I love me some bouncy platforming, and Shovel Knight Dig scratched my itch alongside Rogue Legacy 2. Shovel Knight Dig is basically Downwell with Mr. Shovel Knight, so expect a lot of digging, a lot of leaps of faith, and a lot of decisions on how to best level up the valiant knight with your paltry resources. Shovel Knight Dig pushes my aforementioned endorphins button, especially since it boasts some of the liveliest sprite work I’ve ever seen. Nitrome has always made good-looking games with a distinctly candy-coloured, exaggerated style, and it works brilliantly for Shovel Knight’s motley cast. Rogue Legacy 2 is likewise bursting with life thanks to its bright visuals. It’s also a good meal if you love twitchy platformers with weird gimmicks. Rogue Legacy 2 saddles you with bloodlines of warriors who carry unique traits. Some of those traits make it easier to fight, move, and use magic. Or the game might turn black and white because your scion is colourblind, and that’s how colourblindness works. Rogue Legacy 2 has made me laugh as it’s made me swear. Easy recommendation.
Moving on from cheerful things, it’s time to pay tribute to Omori. Now, this moody RPG from Omocat came out on PC in 2020. I played it for the first time with the Switch release that came out this year, though, so I’m counting it for 2022. Maybe I’m just looking for an excuse to talk about it, because whoo-whee. It took me a little while to warm up to Omori because I initially had it pegged as an Earthbound clone with the twist that “Ness” has depression. But as I kept playing, it became clear there’s more to Omori and his troubled mental state. Omori isn’t just a depressed boy; he’s a borderline hikikomori because of something he did. Something so terrible, so unmentionable, his subconscious threatens to stifle the secret forever—and Omori’s sanity along with it. Unraveling Omori is a heart-wrenching endeavor, but it feels so good to help the poor kid navigate through the muck and onto a brighter path.

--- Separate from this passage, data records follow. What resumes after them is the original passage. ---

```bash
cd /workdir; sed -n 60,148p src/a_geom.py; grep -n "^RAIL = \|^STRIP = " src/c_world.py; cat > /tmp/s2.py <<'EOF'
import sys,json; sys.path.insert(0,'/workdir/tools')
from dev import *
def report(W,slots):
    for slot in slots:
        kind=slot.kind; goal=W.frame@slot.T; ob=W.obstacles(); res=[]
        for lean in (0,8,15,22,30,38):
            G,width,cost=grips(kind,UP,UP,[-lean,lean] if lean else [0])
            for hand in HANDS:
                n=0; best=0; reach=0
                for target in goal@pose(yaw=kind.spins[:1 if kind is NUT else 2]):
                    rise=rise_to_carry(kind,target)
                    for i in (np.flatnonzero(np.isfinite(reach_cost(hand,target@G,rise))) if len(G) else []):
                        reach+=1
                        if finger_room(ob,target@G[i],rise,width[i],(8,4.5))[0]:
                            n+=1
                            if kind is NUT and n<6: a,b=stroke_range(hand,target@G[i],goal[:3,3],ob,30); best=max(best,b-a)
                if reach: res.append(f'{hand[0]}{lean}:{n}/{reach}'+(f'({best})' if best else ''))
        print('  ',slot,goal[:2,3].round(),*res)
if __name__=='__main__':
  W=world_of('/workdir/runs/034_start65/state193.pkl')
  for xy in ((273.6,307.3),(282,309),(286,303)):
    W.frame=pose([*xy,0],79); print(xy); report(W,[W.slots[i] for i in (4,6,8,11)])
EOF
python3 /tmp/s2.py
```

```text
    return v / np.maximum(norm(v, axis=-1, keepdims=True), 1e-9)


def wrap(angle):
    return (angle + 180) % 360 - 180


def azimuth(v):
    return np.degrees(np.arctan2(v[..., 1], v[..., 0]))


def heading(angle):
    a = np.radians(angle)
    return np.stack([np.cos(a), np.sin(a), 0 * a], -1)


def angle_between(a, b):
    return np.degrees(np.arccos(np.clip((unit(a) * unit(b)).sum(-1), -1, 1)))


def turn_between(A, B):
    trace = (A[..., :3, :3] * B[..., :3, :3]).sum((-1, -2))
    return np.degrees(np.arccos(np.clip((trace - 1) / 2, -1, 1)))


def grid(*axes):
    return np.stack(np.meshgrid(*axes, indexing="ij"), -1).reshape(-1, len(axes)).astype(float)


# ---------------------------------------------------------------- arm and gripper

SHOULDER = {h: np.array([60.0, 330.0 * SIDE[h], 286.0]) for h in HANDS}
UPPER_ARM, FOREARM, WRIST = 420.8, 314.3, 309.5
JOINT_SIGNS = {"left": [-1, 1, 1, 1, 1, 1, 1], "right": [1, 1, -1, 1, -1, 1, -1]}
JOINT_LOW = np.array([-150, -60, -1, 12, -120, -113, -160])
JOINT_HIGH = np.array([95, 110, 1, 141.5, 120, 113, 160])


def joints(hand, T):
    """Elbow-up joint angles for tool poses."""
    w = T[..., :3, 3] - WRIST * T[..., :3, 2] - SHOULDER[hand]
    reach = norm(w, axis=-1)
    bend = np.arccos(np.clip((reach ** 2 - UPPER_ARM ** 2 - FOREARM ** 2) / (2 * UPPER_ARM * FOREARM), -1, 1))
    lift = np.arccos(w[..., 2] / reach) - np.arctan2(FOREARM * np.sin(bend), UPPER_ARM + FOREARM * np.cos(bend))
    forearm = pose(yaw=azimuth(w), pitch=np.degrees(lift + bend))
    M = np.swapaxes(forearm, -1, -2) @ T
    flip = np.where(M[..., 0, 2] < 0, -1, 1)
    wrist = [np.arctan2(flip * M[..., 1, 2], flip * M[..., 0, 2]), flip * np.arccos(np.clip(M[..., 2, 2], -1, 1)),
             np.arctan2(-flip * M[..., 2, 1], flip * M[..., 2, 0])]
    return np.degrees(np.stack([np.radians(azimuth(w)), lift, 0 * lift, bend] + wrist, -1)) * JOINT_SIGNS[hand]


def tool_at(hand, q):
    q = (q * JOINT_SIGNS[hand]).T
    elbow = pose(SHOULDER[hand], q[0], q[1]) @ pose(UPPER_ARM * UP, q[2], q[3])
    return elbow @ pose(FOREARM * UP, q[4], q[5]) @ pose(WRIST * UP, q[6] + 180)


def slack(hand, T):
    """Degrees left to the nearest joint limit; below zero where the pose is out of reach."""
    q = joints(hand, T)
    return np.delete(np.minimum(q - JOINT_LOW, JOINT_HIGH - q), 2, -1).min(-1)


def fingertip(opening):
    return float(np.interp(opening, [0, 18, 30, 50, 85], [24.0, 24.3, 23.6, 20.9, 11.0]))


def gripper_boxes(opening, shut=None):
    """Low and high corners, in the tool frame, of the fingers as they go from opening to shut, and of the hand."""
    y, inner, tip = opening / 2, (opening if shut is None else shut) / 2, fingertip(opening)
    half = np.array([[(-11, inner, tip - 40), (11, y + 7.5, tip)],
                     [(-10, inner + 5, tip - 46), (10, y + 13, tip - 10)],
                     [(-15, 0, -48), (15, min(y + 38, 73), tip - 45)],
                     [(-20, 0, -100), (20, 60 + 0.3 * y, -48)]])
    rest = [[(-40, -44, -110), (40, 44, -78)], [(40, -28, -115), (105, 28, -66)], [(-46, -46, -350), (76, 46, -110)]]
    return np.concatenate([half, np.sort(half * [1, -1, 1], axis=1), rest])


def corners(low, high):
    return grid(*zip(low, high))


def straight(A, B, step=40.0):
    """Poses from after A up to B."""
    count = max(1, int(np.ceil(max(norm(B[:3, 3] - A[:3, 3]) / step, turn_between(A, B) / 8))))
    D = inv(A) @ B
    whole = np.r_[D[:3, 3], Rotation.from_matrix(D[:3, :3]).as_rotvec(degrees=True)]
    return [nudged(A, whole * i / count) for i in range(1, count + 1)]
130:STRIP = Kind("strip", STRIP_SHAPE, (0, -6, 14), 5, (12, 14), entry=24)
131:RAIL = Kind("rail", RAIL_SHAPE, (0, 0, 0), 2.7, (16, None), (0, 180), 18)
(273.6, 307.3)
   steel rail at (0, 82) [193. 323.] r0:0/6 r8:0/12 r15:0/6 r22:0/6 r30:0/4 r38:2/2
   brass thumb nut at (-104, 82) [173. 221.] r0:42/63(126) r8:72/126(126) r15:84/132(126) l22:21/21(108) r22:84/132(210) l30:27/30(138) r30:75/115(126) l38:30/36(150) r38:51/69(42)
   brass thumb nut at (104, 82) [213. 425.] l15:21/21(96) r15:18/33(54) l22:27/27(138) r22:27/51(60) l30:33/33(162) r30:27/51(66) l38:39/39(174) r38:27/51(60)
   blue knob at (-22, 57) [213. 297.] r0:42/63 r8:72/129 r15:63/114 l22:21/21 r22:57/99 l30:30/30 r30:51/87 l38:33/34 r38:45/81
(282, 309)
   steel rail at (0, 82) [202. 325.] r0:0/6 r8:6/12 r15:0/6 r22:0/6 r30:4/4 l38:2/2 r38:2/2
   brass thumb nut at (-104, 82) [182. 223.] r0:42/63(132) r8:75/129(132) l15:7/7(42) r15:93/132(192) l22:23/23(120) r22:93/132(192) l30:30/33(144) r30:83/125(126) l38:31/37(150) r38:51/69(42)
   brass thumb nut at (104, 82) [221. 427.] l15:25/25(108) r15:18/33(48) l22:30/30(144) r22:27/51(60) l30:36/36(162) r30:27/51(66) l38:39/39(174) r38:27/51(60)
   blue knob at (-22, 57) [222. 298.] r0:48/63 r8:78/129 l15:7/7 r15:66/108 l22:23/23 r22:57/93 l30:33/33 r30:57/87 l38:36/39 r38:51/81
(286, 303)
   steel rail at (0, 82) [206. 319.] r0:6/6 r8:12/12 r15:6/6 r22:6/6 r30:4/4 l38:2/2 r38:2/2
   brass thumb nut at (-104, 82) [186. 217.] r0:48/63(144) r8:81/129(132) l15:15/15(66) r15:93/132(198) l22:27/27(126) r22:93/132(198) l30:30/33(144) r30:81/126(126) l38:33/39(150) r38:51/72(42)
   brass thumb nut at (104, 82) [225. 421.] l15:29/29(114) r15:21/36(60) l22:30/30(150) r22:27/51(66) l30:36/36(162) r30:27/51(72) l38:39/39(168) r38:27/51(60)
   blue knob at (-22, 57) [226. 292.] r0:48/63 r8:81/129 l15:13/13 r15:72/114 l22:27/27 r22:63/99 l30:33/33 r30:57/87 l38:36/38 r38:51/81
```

Finally, Xenoblade Chronicles 3 wound up being a huge personal favourite. If the shock hasn’t caused your heart to seize up, let me admit that I initially wasn’t looking very forward to Xenoblade 3. If you listen to me with any regularity on Blood God or Retronauts, first, I want to offer my sincerest apologies for your inexorable brain damage. Second, you’ve already heard me rant about how I caught some crap for falling in love with Xenoblade Chronicles 2. That includes being called a “bad feminist” for playing a game where a sword with big ta-tas and booty shorts saves the world with some kid in perpetual Big Daddy Bioshock cosplay. It’s interesting to look back at Xenoblade Chronicles 2 nowadays and notice how queer-positive it was for its time, but that discourse was muffled in 2017.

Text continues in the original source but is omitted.